Experimental Design. Inhibition curves were generated by displacing one to three concentrations of [125I]RTI-55 by 10 concentrations of drug. Concentrations of [125I]RTI-55 greater than 0.01 nM were generated by addition of nonradioactive RTI-55. For binding surface experiments (Rothman, 1986; Rothman et al., 1991), two different concentrations of radioligand were each displaced by 10 concentrations of test agents in the absence or presence of various blockers. Surfaces for [3H]DA uptake were generated by displacing two concentrations of [3H]DA (2 and 20 nM) by DA (2–4096 nM) in the absence and presence of three concentrations of test agent. The higher concentration of [3H]DA was obtained by adding DA to the radioligand. Dissociation experiments were conducted with minor modification of published procedures (Rothman et al., 1991).

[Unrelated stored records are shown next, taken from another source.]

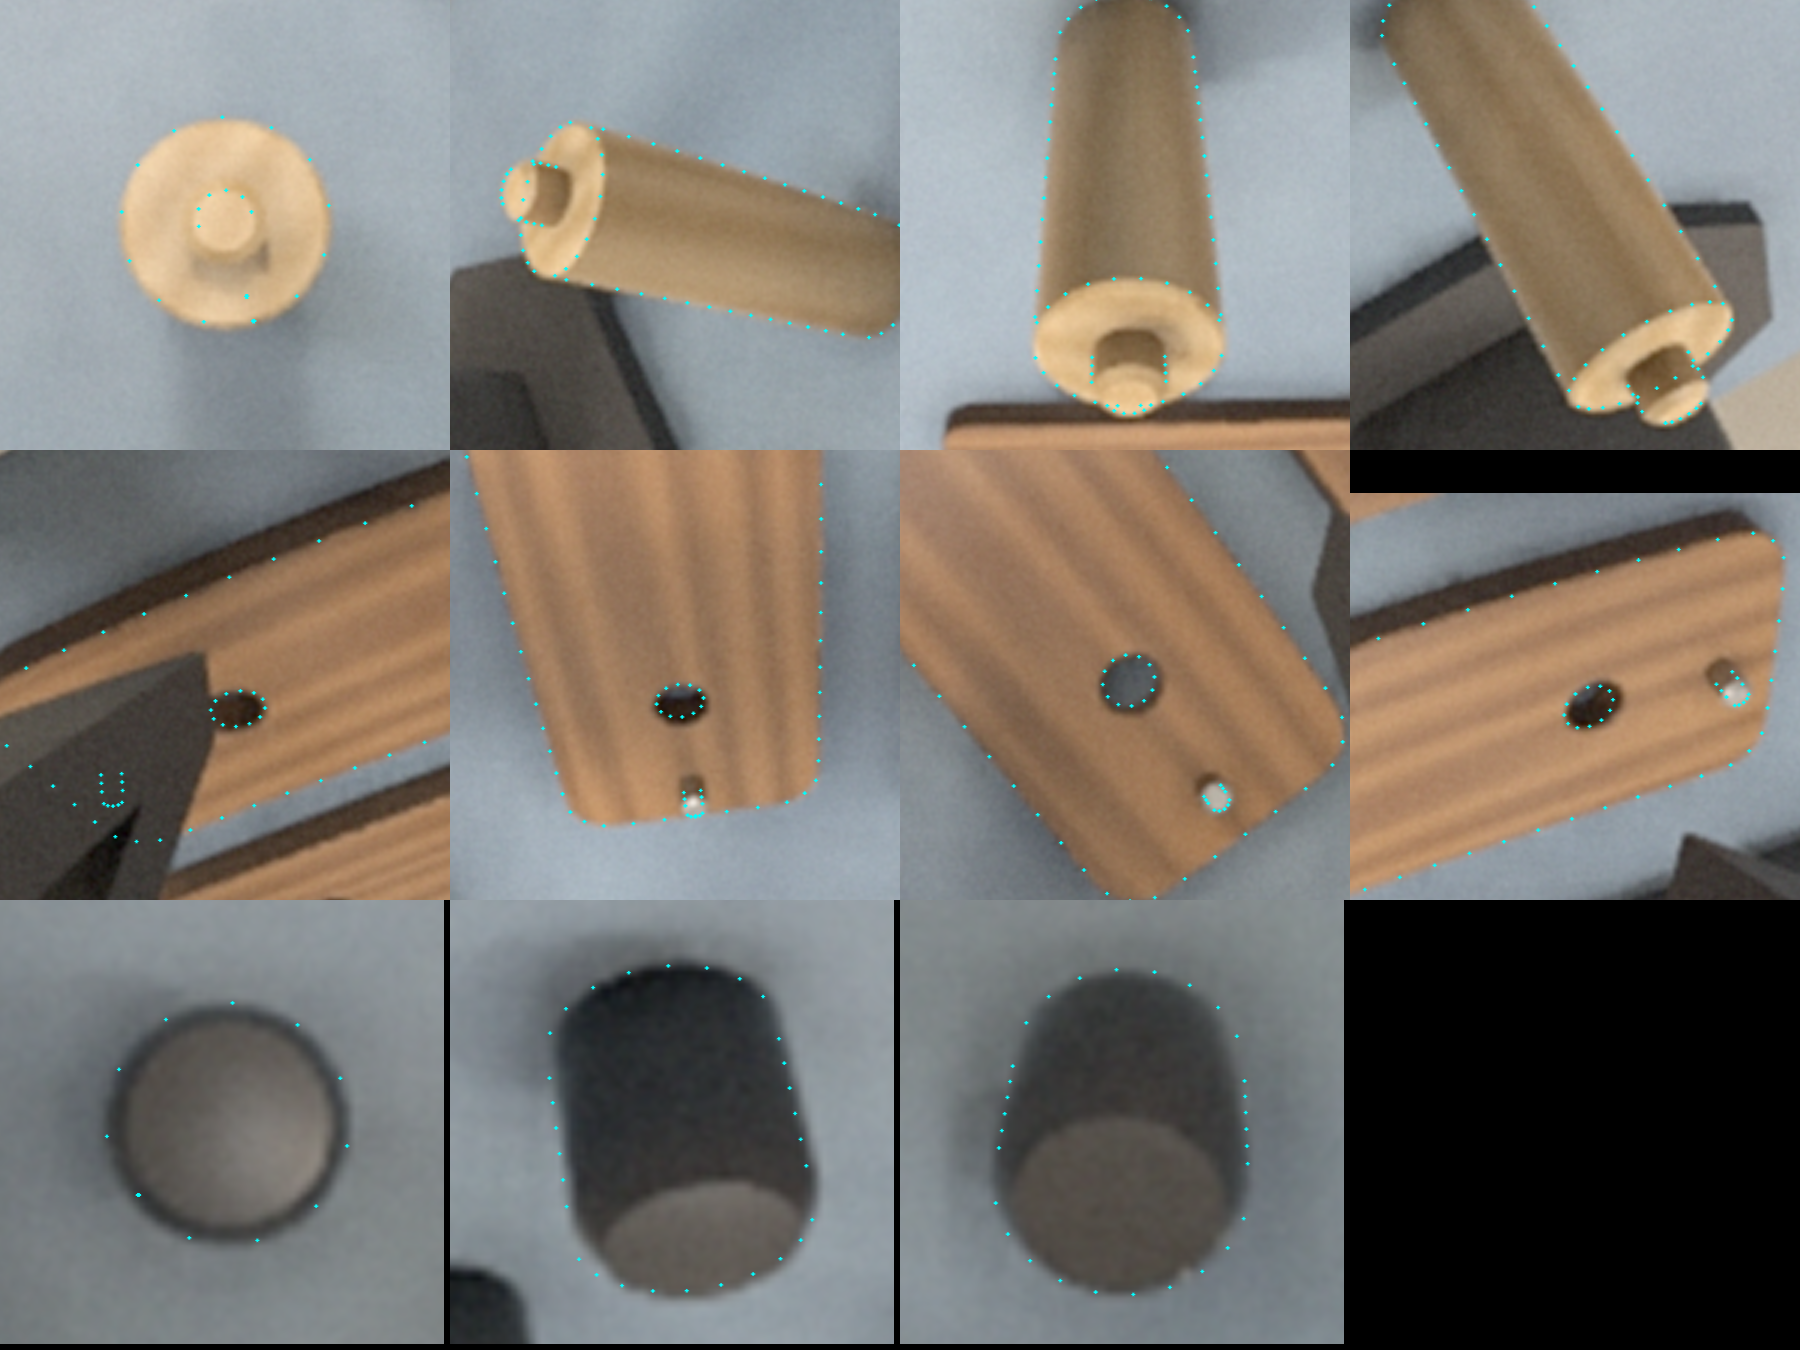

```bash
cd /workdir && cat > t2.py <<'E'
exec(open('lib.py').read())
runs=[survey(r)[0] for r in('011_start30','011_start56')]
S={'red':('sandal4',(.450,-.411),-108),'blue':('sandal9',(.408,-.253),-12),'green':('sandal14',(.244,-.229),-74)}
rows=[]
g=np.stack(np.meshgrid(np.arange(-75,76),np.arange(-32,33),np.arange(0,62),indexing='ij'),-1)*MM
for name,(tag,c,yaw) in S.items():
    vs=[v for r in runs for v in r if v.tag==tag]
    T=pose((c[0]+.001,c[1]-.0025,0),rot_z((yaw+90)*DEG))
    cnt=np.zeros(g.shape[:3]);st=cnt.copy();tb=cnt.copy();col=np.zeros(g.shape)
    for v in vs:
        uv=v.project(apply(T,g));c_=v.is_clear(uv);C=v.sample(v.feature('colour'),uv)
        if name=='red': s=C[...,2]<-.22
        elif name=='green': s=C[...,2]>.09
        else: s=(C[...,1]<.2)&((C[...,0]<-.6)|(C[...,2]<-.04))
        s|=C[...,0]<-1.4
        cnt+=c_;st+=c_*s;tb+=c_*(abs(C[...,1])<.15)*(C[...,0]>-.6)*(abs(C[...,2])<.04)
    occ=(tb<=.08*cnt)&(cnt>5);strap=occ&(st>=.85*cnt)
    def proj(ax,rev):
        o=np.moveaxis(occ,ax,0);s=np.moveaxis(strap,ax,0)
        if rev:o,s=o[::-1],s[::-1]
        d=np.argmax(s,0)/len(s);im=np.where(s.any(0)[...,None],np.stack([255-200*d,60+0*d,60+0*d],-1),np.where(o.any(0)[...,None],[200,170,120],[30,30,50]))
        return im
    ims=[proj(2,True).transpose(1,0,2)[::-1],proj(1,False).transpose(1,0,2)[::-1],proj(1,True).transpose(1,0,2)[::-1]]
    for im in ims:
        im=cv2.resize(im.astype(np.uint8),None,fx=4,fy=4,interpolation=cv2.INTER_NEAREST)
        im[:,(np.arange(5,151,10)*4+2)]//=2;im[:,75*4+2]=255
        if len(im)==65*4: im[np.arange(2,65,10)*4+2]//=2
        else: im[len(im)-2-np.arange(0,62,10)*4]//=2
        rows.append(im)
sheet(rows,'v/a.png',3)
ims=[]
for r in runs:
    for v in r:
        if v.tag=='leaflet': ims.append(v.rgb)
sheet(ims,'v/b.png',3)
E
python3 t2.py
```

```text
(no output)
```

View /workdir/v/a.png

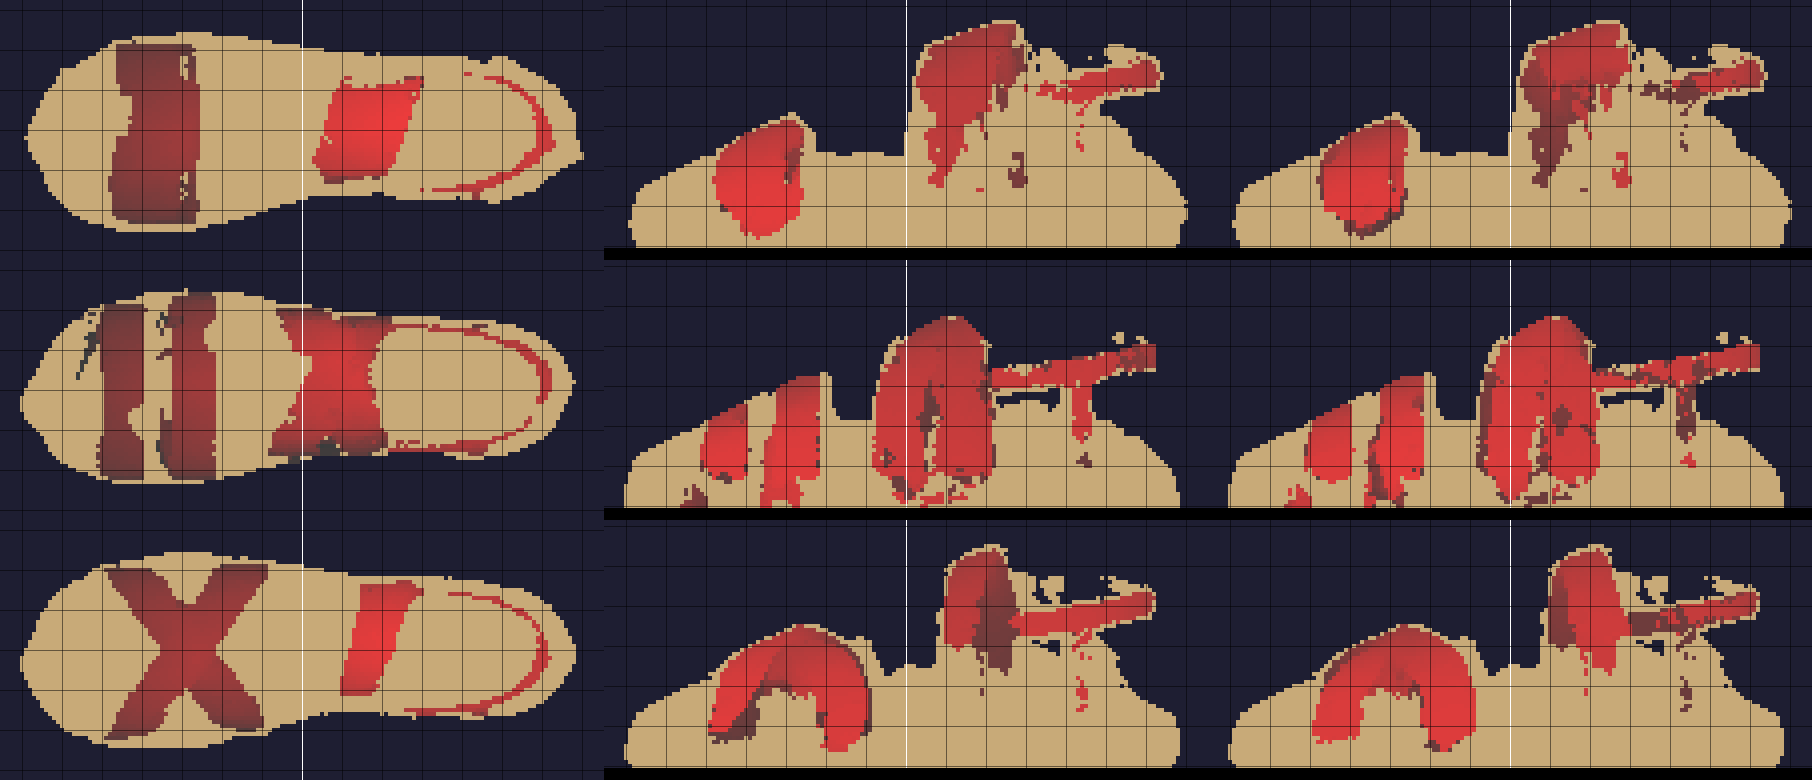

Data Analysis and Statistics. Inhibition curve data were expressed as "percentage of inhibition" and fit to the following two-parameter dose-response curve model: Y = Emax x ([D]/([D] + EC50) for the best fit estimates of the Emax and EC50 values using either
KaleidaGraph version 3.6.4 (Synergy Software, Reading, PA) or MLAB-PC (Nightingale et al., 2005). Binding surfaces were fit to one- and two-site binding models using MLAB-PC as described previously (Rothman et al., 1991). Dissociation experiments were fit to one- or two-component dissociation models (Nandi et al., 2004). Statistical significance among binding models was determined using the F-test, with a threshold of p < 0.01. Graphs were generated with KaleidaGraph 3.6 software.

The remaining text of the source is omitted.